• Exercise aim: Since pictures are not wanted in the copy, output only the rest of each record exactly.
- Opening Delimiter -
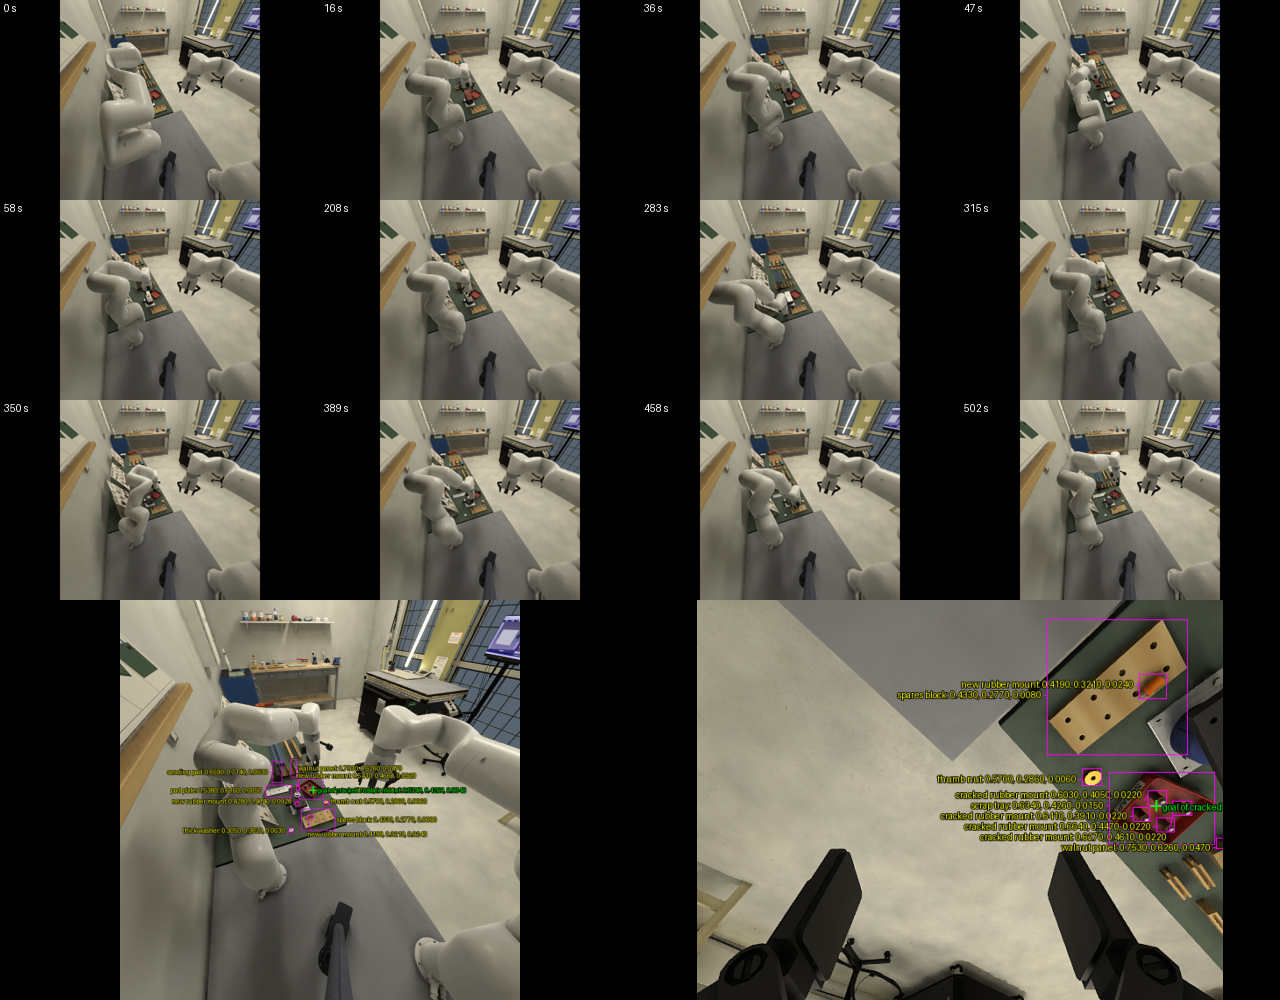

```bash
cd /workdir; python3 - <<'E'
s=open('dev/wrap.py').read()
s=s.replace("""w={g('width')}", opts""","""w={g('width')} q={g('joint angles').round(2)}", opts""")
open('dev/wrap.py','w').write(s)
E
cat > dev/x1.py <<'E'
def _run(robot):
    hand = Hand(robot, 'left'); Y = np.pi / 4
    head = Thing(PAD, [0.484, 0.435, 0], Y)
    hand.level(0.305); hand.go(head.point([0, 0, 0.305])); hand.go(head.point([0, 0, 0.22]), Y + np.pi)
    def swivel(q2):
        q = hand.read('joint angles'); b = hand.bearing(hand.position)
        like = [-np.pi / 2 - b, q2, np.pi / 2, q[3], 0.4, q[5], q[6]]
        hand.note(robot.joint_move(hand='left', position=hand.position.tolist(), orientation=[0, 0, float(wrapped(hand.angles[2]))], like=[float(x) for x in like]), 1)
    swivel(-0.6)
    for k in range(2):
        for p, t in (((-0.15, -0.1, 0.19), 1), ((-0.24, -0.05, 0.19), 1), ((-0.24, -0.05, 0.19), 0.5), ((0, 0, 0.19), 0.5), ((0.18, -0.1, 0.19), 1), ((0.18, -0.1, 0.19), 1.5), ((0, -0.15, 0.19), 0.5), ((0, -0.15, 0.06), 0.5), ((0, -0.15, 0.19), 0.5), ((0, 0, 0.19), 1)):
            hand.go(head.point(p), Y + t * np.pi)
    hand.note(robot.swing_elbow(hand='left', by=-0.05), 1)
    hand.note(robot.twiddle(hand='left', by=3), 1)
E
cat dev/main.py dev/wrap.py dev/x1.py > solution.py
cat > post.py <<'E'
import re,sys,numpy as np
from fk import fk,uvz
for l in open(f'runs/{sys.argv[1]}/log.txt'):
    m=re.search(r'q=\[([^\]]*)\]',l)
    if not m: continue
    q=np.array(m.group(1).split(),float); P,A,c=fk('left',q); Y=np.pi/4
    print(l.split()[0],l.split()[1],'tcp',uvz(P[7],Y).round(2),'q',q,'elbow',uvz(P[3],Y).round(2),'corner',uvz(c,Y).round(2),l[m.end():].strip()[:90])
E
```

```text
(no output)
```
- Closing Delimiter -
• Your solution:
```bash
cd /workdir; python3 - <<'E'
s=open('dev/wrap.py').read()
s=s.replace("""w={g('width')}", opts""","""w={g('width')} q={g('joint angles').round(2)}", opts""")
open('dev/wrap.py','w').write(s)
E
cat > dev/x1.py <<'E'
def _run(robot):
    hand = Hand(robot, 'left'); Y = np.pi / 4
    head = Thing(PAD, [0.484, 0.435, 0], Y)
    hand.level(0.305); hand.go(head.point([0, 0, 0.305])); hand.go(head.point([0, 0, 0.22]), Y + np.pi)
    def swivel(q2):
        q = hand.read('joint angles'); b = hand.bearing(hand.position)
        like = [-np.pi / 2 - b, q2, np.pi / 2, q[3], 0.4, q[5], q[6]]
        hand.note(robot.joint_move(hand='left', position=hand.position.tolist(), orientation=[0, 0, float(wrapped(hand.angles[2]))], like=[float(x) for x in like]), 1)
    swivel(-0.6)
    for k in range(2):
        for p, t in (((-0.15, -0.1, 0.19), 1), ((-0.24, -0.05, 0.19), 1), ((-0.24, -0.05, 0.19), 0.5), ((0, 0, 0.19), 0.5), ((0.18, -0.1, 0.19), 1), ((0.18, -0.1, 0.19), 1.5), ((0, -0.15, 0.19), 0.5), ((0, -0.15, 0.06), 0.5), ((0, -0.15, 0.19), 0.5), ((0, 0, 0.19), 1)):
            hand.go(head.point(p), Y + t * np.pi)
    hand.note(robot.swing_elbow(hand='left', by=-0.05), 1)
    hand.note(robot.twiddle(hand='left', by=3), 1)
E
cat dev/main.py dev/wrap.py dev/x1.py > solution.py
cat > post.py <<'E'
import re,sys,numpy as np
from fk import fk,uvz
for l in open(f'runs/{sys.argv[1]}/log.txt'):
    m=re.search(r'q=\[([^\]]*)\]',l)
    if not m: continue
    q=np.array(m.group(1).split(),float); P,A,c=fk('left',q); Y=np.pi/4
    print(l.split()[0],l.split()[1],'tcp',uvz(P[7],Y).round(2),'q',q,'elbow',uvz(P[3],Y).round(2),'corner',uvz(c,Y).round(2),l[m.end():].strip()[:90])
E
```

```text
(no output)
```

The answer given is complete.